The rondeau redoublé. A French form, which has been described as follows by Leonardo Malcovati:


this seriously minor, somewhat twisted and exclusively French metre, of which no more than a handful of examples (two of which, 'A Sylvie' and 'A Iris', of course, by Banville) exist, to show how twisted prosody can be, even in Europe.

Technically speaking a rondeau redoublé is made of six quatrains ended by a hemistich (of exactly the same type as the one in the rondeau form, and built on the first verse as well). The 24 verses, 4 of which are found twice (in the first stanza and as endings of stanzas 2-5) all belong to only two rhyme groups, one of which must be feminine and the other masculine; according to the usual conventions of this chapter, the tricky scheme of this form is:


ABAB BAB1 ABA2 BAB3 ABA4 BABAh
I'll bet I lost you at hemistich, right? I'll try to make it a bit simpler to follow than that technically correct (but presumes you speak poetic form language) definition.

Let's start with the name:
rondeau redoublé, or "doubled round". The most famous of all rondeaux in the English language is In Flanders Fields by the Canadian poet, John McCrae, which you can read all about in this prior post of mine. The rondeau takes the start of the first line, usually three or four words (technically called a hemistich), and uses it as a refrain at the end of the following two stanzas - hence the repetition of "In Flanders fields" twice more in that poem. The rondeau does not require a particular number of lines per stanza, but usually comes in with three stanzas and a total of 13-15 lines.

The rondeau redoublé, like its simpler sibling, uses a form of refrain, and it also borrows from the start of the first line in order to end the poem. The rondeau redoublé, however, has rigid stanza and line requirements. It traditionally has six stanzas and a total of 24-1/2 lines to it. The first five stanzas all have four lines each; the last has four full lines plus the hemistich (the snippet from the start of the poem), thereby ending the poem precisely where it started (although hopefully having taken you somewhere else in the middle). The "refrain" in a rondeau redoublé is derived from the first four lines of the poem, each of which serves in turn as the
last line of the next four stanzas. The final stanza goes its own way, but must end with that hemistich we talked about earlier.

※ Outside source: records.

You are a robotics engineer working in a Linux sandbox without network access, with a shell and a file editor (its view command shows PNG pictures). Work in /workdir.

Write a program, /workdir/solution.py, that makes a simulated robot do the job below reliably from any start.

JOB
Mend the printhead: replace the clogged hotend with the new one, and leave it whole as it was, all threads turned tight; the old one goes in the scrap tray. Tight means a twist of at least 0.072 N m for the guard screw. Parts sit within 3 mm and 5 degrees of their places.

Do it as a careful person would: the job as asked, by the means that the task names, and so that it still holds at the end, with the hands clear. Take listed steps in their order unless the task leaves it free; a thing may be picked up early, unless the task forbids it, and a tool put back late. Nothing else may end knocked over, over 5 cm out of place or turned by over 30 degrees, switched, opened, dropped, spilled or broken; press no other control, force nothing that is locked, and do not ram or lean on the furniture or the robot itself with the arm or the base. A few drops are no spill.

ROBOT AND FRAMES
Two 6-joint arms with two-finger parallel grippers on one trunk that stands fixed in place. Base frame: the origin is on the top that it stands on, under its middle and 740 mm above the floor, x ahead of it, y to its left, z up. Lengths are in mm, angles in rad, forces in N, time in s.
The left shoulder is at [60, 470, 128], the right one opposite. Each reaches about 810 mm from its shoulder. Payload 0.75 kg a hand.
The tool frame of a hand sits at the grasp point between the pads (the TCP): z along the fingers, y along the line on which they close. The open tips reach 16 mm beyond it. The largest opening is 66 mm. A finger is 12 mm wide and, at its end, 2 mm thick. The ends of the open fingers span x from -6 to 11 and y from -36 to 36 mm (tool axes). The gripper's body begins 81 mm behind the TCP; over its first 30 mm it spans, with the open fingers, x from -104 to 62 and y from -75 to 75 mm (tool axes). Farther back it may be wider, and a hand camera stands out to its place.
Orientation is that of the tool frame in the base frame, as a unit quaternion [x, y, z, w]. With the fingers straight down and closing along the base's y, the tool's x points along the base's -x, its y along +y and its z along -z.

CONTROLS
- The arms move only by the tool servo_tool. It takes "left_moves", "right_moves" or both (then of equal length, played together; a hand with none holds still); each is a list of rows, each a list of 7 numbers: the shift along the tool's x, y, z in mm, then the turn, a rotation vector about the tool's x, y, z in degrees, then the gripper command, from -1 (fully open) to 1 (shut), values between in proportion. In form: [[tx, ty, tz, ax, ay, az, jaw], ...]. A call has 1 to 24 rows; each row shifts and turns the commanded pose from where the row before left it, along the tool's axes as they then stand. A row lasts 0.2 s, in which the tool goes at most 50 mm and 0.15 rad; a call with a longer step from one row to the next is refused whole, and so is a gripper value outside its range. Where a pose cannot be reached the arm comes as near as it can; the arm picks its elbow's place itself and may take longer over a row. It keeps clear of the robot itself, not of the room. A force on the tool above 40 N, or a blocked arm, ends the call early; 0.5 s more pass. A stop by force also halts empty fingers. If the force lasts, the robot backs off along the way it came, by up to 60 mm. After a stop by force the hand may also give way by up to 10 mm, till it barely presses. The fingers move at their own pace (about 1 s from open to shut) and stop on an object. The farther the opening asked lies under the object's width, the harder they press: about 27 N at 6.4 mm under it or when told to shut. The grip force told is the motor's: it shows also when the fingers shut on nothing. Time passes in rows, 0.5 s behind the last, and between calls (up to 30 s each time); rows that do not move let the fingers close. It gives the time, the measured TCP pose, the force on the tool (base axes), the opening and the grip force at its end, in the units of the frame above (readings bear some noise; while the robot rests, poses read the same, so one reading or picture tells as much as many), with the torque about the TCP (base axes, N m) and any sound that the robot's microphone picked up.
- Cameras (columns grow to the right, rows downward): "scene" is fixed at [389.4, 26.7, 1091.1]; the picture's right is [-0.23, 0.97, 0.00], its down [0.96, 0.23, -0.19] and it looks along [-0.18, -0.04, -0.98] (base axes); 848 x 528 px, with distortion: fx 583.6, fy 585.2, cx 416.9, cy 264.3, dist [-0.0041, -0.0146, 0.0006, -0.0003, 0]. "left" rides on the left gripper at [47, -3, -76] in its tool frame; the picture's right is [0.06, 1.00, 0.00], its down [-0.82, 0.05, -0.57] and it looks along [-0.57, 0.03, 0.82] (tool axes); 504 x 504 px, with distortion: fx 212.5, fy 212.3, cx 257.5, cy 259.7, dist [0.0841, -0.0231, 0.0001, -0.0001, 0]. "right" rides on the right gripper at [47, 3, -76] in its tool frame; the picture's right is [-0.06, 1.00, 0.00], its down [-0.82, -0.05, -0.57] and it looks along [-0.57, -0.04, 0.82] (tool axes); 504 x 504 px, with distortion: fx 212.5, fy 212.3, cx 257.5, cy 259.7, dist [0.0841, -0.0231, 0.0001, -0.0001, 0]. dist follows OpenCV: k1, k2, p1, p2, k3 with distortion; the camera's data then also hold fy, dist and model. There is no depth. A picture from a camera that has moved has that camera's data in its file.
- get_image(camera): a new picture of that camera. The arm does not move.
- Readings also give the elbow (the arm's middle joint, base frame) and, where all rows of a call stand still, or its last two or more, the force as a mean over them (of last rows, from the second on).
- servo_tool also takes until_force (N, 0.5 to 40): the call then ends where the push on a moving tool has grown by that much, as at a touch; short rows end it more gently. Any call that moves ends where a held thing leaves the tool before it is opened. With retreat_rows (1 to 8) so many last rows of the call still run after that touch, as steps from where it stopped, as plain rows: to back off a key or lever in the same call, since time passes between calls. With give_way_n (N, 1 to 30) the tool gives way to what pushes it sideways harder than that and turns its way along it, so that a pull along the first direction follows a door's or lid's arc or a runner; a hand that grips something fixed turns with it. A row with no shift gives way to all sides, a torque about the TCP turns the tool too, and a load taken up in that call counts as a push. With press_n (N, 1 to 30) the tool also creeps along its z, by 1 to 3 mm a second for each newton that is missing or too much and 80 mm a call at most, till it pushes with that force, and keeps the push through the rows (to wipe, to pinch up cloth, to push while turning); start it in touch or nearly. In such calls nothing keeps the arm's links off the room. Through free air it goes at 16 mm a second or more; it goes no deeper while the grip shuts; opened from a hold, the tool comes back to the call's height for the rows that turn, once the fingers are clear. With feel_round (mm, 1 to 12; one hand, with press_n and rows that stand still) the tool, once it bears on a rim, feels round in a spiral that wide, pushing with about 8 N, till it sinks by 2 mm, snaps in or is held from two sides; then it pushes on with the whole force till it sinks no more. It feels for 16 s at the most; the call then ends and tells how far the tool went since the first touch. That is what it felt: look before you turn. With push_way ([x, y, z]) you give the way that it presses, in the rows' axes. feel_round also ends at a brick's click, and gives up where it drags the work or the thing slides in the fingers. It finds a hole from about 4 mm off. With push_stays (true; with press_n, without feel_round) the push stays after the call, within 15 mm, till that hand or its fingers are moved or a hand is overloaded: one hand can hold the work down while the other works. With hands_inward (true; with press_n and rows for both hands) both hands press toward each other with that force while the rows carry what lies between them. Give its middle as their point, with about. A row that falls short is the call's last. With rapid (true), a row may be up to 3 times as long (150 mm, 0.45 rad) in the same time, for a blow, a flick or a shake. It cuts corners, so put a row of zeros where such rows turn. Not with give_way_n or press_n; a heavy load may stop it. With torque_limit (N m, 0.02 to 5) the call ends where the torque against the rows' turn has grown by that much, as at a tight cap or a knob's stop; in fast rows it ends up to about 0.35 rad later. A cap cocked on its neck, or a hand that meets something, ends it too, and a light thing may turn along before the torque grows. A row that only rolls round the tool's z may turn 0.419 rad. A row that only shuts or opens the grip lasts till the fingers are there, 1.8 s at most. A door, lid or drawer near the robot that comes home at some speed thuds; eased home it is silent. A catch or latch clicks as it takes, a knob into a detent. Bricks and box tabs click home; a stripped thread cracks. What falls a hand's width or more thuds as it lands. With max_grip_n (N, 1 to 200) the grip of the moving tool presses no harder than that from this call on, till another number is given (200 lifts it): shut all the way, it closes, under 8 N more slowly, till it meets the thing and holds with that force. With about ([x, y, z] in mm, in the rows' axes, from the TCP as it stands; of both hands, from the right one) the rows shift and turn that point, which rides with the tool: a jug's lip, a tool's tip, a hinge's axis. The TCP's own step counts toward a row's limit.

Oh. And one more thing: the entire poem consists of only two end-rhymes. Traditionally, the first stanza uses ABAB rhyme, which means that stanzas two and four end with an A-rhyme, whereas stanzas three and five end with B. The last line of the stanza helps dictate the rhyme scheme to be used in that particular stanza - it may therefore rhyme BABA/ABAB or ABBA/BAAB, but whatever it does, it must end with its assigned line from the first stanza. The sixth stanza has to stick to the scheme, and must end using that hemistich.


Personally, I think it was designed my sadists and intended for masochists.   So why I am I using it?  Answers on a postcard please.
  This week my cats have presented me with seven mice (five unhurt, two dead),  one rat (dead thank goodness) and one hot, freshly cooked fish finger (fish stick in the US  believe?).  McVitie (the Ginger Nut pictured on this page)  is the biggest provider of the live mice, so this is from his point of view:


My pet's a mouser, not that she is good,
You have to laugh to see her chasing prey.
She doesn't seem to smell them like she should,
She finds them in the end though, anyway.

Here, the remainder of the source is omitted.